Ahh, assim meio moreno, sabe?

 Deon é estudante de direito durante a noite e trabalha como segurança durante o dia, já fez o inverso quando estudava matemática, mas descobriu que era fera com números somente nos reles exercícios do 2º grau. Depois de repetir por duas vezes em cálculo 1 desistiu da nada promissora carreira de matemático. Começou fazendo bicos em eventos e casas noturnas, depois em lojas de dondoca e restaurantes.

Meu irmão resolveu contratar seguranças após o terrorismo diário de minha cunhada. Ela estava alarmada com a onda de assaltos à clínicas e consultórios médicos. Informei  ao Deon que seu trabalho provavelmente seria temporário, Dr. Afrânio se mudará em breve para o recém construído The Square Park Office. Sheila pira quando toco no assunto, creio que se imagina acolhida pela imensidão asséptica do hall de entrada, o som dos seus saltos ecoando no mármore Carrara, passando cartãozinho na catraca. Deus cuida dos iludidos com velhos ditados e tapinhas nas costas. Em um ano Sheila odiaria aquele lugar. Pena que ela não terá tempo pra isso. Nem eu.

Dr. Afrânio abre a porta do banheiro e me flagra com Deon. Tento sugar o fio de saliva entre nós, mas soluço um riso contido e a baba escapa sem constrangimento. A última vez que meu irmão me olhou desse jeito foi quando expulsou cinco garotinhos do meu quarto de criança. Jogávamos dardos no alvo pregado à porta e ao abri-la de sopetão levou um dardo na cara. Me achou uma putinha por ter tanto moleque comigo. Bem, agora não restam dúvidas de que evoluí.

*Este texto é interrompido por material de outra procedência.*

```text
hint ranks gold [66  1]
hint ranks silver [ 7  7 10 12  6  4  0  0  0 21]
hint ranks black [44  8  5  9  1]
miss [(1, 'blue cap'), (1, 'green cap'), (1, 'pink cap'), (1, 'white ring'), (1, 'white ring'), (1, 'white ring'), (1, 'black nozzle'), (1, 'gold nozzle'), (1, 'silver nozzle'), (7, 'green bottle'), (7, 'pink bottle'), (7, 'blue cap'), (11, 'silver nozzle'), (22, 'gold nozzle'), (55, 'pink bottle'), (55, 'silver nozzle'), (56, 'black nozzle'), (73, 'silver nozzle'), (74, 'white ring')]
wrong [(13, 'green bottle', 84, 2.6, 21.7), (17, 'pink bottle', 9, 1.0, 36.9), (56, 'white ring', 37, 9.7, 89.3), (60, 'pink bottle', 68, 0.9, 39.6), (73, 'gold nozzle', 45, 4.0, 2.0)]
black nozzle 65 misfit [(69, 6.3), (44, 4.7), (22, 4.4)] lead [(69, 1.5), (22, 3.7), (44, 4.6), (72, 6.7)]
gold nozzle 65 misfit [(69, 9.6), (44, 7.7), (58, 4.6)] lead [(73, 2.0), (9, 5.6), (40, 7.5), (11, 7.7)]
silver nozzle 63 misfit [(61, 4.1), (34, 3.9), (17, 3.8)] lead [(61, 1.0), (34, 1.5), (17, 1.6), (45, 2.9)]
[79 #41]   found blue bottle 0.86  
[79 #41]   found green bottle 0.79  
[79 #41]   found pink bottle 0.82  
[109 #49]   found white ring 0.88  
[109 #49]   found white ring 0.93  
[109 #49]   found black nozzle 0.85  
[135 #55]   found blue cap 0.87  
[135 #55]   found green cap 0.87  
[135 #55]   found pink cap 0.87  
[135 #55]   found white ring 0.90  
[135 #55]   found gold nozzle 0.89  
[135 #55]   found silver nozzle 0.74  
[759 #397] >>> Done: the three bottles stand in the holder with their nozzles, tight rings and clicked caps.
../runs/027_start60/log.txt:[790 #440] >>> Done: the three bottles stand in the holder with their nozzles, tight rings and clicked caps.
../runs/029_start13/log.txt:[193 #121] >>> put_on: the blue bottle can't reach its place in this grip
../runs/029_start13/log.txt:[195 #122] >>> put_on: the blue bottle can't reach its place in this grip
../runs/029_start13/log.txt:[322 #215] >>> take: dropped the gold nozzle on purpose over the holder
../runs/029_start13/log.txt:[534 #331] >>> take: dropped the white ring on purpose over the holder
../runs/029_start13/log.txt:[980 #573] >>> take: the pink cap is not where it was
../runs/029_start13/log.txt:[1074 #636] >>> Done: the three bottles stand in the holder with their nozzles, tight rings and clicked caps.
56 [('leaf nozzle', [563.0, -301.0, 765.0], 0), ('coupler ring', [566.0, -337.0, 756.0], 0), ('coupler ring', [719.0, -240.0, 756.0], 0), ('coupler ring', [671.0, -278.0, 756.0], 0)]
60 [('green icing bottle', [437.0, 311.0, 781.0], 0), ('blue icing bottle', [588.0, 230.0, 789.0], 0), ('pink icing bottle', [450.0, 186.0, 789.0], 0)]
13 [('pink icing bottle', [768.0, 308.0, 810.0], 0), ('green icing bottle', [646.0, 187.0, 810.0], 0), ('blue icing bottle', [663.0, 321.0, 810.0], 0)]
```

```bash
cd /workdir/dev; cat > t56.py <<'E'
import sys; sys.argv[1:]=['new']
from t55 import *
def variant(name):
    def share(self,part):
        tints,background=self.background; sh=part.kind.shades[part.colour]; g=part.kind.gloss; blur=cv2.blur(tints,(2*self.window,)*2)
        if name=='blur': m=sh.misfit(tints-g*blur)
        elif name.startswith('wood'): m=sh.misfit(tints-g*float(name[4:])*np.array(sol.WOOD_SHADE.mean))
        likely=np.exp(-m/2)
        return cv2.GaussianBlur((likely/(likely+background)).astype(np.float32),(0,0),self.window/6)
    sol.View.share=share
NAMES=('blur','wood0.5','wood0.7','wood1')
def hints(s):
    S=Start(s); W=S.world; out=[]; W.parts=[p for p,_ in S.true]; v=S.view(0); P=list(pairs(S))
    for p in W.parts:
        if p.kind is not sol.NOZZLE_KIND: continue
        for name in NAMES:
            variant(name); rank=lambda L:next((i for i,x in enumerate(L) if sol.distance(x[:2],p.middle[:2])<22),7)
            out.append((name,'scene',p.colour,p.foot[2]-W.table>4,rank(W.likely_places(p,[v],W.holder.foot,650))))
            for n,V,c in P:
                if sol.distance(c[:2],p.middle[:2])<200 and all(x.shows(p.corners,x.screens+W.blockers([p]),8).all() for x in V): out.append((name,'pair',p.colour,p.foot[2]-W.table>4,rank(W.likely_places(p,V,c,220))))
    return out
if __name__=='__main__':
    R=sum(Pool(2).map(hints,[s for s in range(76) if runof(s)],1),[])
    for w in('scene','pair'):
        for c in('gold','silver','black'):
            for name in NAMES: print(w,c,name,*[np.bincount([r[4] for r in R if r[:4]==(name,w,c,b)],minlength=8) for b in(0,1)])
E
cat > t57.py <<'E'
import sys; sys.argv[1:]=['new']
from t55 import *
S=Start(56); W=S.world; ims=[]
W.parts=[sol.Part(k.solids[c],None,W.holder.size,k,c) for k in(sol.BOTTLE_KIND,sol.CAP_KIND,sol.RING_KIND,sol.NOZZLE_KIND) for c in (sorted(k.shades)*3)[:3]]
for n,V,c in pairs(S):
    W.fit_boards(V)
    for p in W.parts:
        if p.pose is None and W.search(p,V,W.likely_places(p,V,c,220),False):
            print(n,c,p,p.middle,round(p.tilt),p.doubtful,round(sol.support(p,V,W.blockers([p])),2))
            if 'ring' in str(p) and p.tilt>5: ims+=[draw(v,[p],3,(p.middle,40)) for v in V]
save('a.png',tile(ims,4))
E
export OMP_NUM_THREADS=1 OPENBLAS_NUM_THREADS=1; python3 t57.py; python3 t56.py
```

Ele me puxa pelo braço, nem tive tempo de me levantar, vou aos tropeços enquanto Deon tenta me defender ao mesmo tempo em que se ajeita dentro da calça. Tenta argumentar, mas o Dr. não quer saber, fica grunhindo xingamentos, sua puta, o dedo na minha cara, nos empurra até a saída. É final de expediente, sexta feira, já era pra ele estar jogado no sofá de casa. Deon sobe na moto e diz que não pode me dar carona porque não tem um capacete extra. Te pedi alguma coisa, cara? Ele balança a cabeça negativamente. Volto para pegar minha bolsa, por sorte Afraninho está no banheiro. Entendi. Ele sempre teve prisão de ventre durante as viagens, não curte banheiros alheios. Vou no estacionamento com as chaves de casa na mão, resolvida a escrever na lataria nova do Dr. “sou puta mesmo”, mas percebo uma silhueta dentro do carro. Bato na janela.

Oi Sheila, tudo bem? Diz pro Dr. que segunda eu venho acertar as contas, sabe? Talvez com ele, talvez com a minha cunhada. Depende da oferta. Boa noite pra vocês.

Autora: Natasha Fernanda dos Santos Zanetti, pseudônimo Zemina.